Questo era il modus operandi delle sette persone che oggi sono state arrestate dalla Squadra mobile di Caserta con la collaborazione di quella di Varese e con il supporto del Reparto prevenzione crimine Campania, del Reparto volo e del Reparto cinofili di Napoli.
Gli investigatori hanno documentato l’attività estorsiva del clan camorristico avvenuta nel territorio di Teano tra il 2016 ed il 2018. Le intercettazioni, telefoniche e telematiche, gli appostamenti e le perquisizioni hanno documentato la forza di intimidazione del gruppo criminale ed i guadagni che gli appartenenti ricavavano dalla loro attività.

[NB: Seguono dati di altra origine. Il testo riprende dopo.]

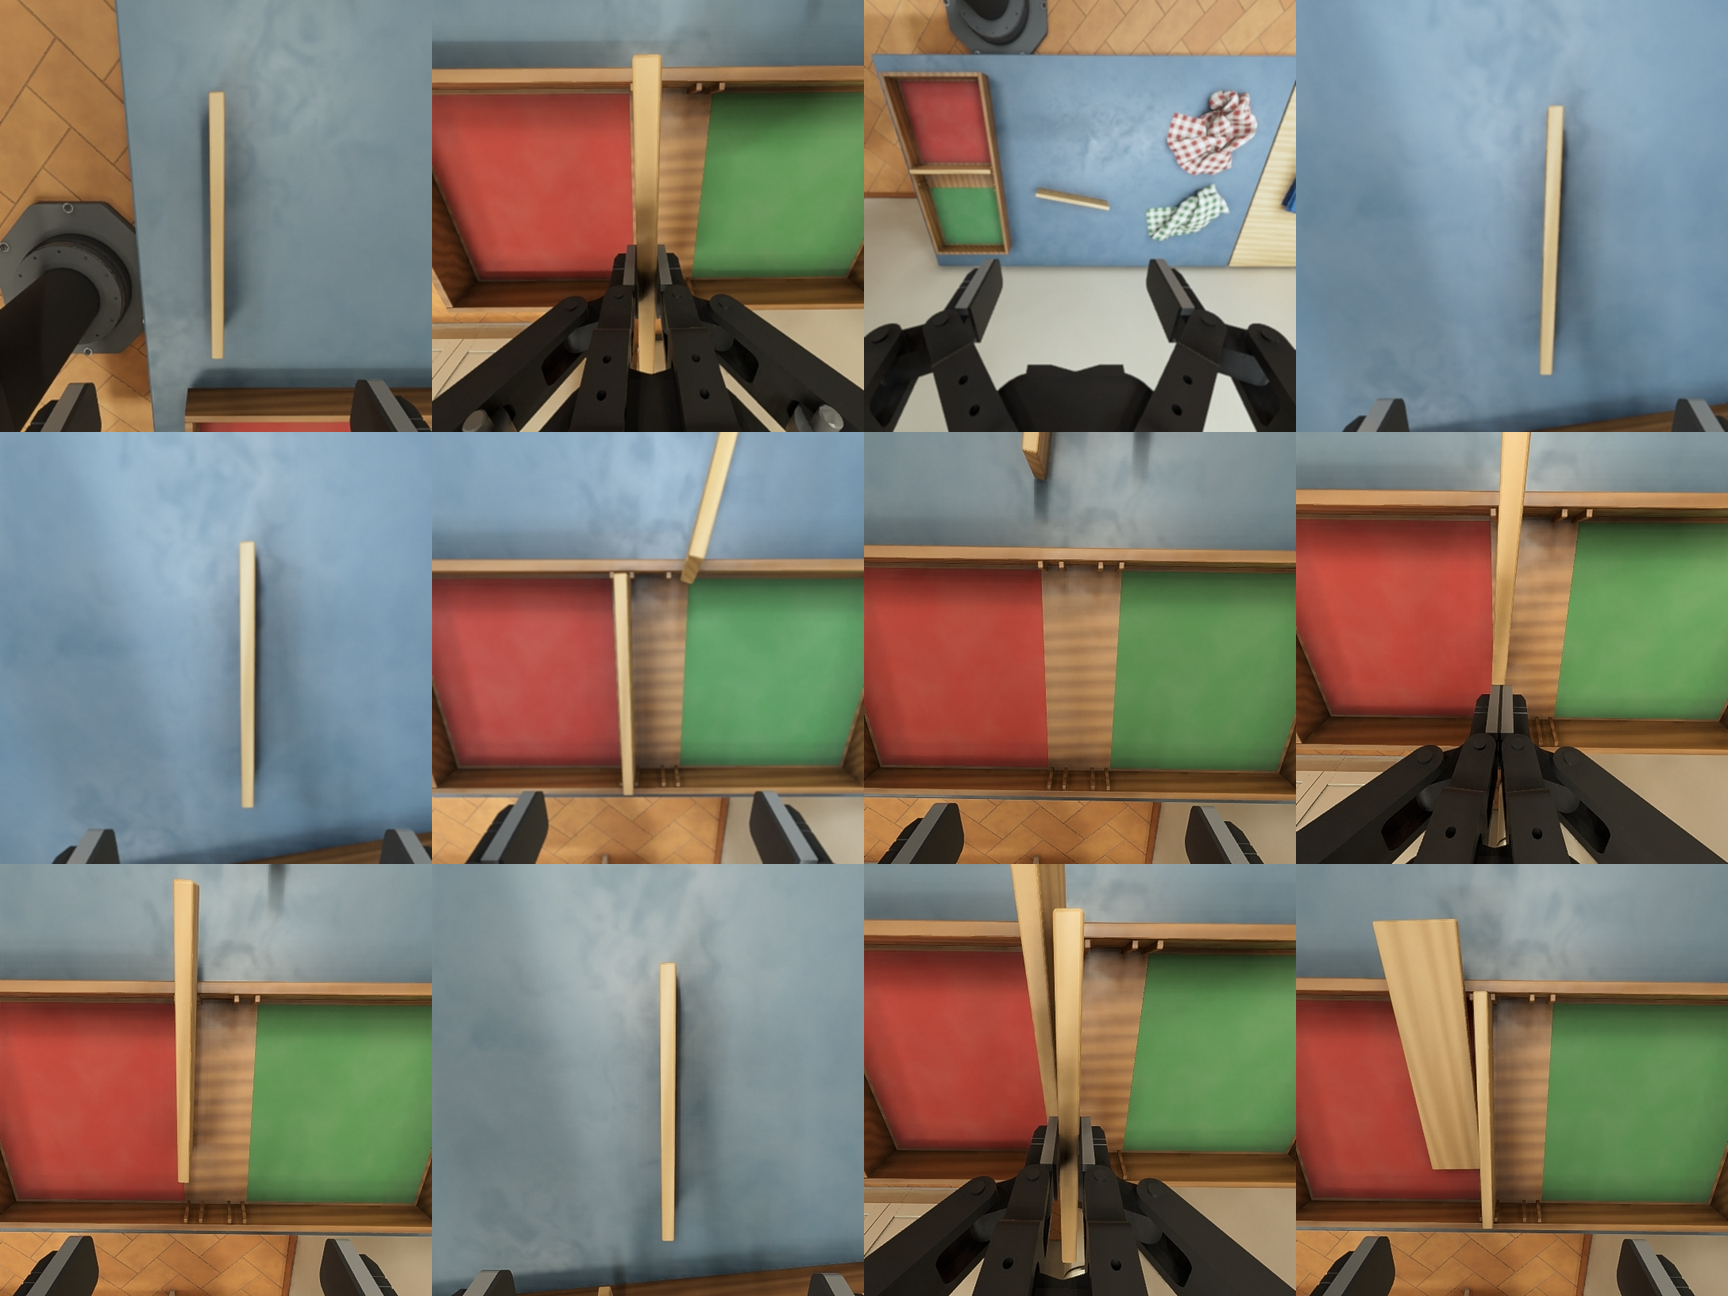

I commercianti e gli imprenditori dovevano sottostare alla richiesta di somme che andavano dai 200-300 euro al mese, sino ad un terzo dei guadagni complessivi.
In alcun casi i membri del Clan si proponevano come intermediari tra l’imprenditore ed il fornitore per recuperare i crediti vantati da quest’ultimo, utilizzando sempre la forza intimidatoria di possibili violenze.